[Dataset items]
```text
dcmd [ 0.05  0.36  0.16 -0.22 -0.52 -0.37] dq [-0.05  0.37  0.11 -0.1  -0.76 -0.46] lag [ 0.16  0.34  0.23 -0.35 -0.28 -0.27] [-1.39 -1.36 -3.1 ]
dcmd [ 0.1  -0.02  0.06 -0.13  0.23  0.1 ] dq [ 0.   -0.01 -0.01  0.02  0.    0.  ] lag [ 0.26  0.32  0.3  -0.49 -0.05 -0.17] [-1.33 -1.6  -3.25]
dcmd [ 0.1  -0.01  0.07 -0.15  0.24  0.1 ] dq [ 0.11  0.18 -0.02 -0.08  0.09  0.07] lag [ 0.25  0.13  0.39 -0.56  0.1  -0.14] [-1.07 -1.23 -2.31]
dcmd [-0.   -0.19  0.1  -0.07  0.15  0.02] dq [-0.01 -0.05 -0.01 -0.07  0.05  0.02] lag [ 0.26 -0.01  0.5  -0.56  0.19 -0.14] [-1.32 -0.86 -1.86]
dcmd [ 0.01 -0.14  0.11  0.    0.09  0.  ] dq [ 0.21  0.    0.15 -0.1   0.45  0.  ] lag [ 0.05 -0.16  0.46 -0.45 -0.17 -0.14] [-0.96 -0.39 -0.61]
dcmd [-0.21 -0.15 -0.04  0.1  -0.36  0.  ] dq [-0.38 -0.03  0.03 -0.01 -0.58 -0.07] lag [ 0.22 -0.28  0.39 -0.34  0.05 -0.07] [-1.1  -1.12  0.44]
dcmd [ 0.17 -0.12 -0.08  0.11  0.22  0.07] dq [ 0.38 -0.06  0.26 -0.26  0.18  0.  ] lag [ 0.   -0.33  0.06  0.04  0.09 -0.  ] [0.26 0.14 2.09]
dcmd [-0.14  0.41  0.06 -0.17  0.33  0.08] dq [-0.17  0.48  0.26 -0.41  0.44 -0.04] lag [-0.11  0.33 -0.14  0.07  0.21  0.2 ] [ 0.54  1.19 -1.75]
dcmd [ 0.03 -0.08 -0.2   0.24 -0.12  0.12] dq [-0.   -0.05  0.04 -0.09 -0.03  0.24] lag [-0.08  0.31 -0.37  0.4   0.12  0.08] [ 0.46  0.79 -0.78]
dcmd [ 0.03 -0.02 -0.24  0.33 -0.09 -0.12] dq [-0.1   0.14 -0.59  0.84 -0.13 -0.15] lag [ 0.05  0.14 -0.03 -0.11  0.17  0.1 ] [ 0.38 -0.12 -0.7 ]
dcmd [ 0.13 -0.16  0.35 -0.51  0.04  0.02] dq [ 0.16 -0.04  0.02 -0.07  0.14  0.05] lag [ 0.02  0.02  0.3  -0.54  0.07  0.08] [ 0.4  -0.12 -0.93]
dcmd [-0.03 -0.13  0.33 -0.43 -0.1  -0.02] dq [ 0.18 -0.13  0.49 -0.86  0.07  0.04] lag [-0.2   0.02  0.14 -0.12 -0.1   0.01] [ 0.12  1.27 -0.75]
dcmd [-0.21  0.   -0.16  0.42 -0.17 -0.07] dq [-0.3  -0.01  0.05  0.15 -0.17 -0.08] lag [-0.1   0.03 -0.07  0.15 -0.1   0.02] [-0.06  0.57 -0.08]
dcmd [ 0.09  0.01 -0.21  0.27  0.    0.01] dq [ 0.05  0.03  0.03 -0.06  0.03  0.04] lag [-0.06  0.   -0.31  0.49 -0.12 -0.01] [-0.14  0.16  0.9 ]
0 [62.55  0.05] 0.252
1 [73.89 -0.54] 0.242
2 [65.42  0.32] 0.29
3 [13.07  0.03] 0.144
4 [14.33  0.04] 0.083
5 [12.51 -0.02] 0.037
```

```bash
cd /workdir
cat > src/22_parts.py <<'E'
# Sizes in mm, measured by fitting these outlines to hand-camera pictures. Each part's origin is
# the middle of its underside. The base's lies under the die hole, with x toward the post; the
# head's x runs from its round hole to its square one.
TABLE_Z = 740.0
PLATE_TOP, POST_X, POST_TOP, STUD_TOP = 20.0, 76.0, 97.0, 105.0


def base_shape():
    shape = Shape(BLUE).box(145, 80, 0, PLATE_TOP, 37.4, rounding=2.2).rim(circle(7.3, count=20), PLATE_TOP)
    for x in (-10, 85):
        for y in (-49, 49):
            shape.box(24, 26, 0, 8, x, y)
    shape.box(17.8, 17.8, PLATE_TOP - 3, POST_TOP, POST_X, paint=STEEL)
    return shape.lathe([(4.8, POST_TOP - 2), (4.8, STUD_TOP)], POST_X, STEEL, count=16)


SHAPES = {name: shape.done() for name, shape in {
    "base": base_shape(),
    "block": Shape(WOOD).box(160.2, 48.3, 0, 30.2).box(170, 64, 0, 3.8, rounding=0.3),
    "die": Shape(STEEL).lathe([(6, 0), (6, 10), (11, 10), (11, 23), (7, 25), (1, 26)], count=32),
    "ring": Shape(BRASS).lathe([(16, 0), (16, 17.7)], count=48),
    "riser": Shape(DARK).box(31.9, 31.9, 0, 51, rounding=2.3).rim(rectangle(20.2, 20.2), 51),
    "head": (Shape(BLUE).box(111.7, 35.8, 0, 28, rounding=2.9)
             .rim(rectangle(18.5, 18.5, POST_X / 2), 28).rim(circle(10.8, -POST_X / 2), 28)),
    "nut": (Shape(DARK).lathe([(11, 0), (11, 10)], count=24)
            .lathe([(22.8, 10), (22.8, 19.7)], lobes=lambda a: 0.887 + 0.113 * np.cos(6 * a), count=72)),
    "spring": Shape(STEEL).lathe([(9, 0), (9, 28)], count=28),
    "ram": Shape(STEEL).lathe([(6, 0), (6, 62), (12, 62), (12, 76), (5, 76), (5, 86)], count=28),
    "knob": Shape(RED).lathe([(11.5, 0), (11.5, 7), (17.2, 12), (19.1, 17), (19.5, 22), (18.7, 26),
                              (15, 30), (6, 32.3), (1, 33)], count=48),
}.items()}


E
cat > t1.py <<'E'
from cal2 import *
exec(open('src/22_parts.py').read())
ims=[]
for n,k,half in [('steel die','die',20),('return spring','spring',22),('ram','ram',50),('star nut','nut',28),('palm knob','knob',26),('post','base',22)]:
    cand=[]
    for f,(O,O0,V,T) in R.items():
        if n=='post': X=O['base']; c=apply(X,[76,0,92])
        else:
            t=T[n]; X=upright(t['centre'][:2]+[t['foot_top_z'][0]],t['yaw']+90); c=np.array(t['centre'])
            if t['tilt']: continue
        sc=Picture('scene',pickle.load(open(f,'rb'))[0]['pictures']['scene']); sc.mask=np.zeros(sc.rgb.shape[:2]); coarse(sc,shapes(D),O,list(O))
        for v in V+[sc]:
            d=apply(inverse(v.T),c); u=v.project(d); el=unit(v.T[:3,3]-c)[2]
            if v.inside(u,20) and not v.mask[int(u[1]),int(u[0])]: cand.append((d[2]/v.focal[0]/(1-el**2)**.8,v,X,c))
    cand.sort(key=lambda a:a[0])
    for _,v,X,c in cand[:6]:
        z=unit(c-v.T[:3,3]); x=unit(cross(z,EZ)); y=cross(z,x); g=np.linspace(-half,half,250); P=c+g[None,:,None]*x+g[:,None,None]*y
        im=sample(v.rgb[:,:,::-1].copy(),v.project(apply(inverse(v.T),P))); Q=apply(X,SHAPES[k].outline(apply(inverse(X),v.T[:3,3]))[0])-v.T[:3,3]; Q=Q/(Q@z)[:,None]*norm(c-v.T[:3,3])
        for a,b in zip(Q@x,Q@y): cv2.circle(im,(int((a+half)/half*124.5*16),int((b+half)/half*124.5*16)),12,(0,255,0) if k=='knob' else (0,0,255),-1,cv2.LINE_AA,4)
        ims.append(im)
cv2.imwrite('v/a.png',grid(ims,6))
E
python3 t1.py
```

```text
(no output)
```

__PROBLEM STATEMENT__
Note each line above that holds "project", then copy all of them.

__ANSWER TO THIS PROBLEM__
            d=apply(inverse(v.T),c); u=v.project(d); el=unit(v.T[:3,3]-c)[2]
        im=sample(v.rgb[:,:,::-1].copy(),v.project(apply(inverse(v.T),P))); Q=apply(X,SHAPES[k].outline(apply(inverse(X),v.T[:3,3]))[0])-v.T[:3,3]; Q=Q/(Q@z)[:,None]*norm(c-v.T[:3,3])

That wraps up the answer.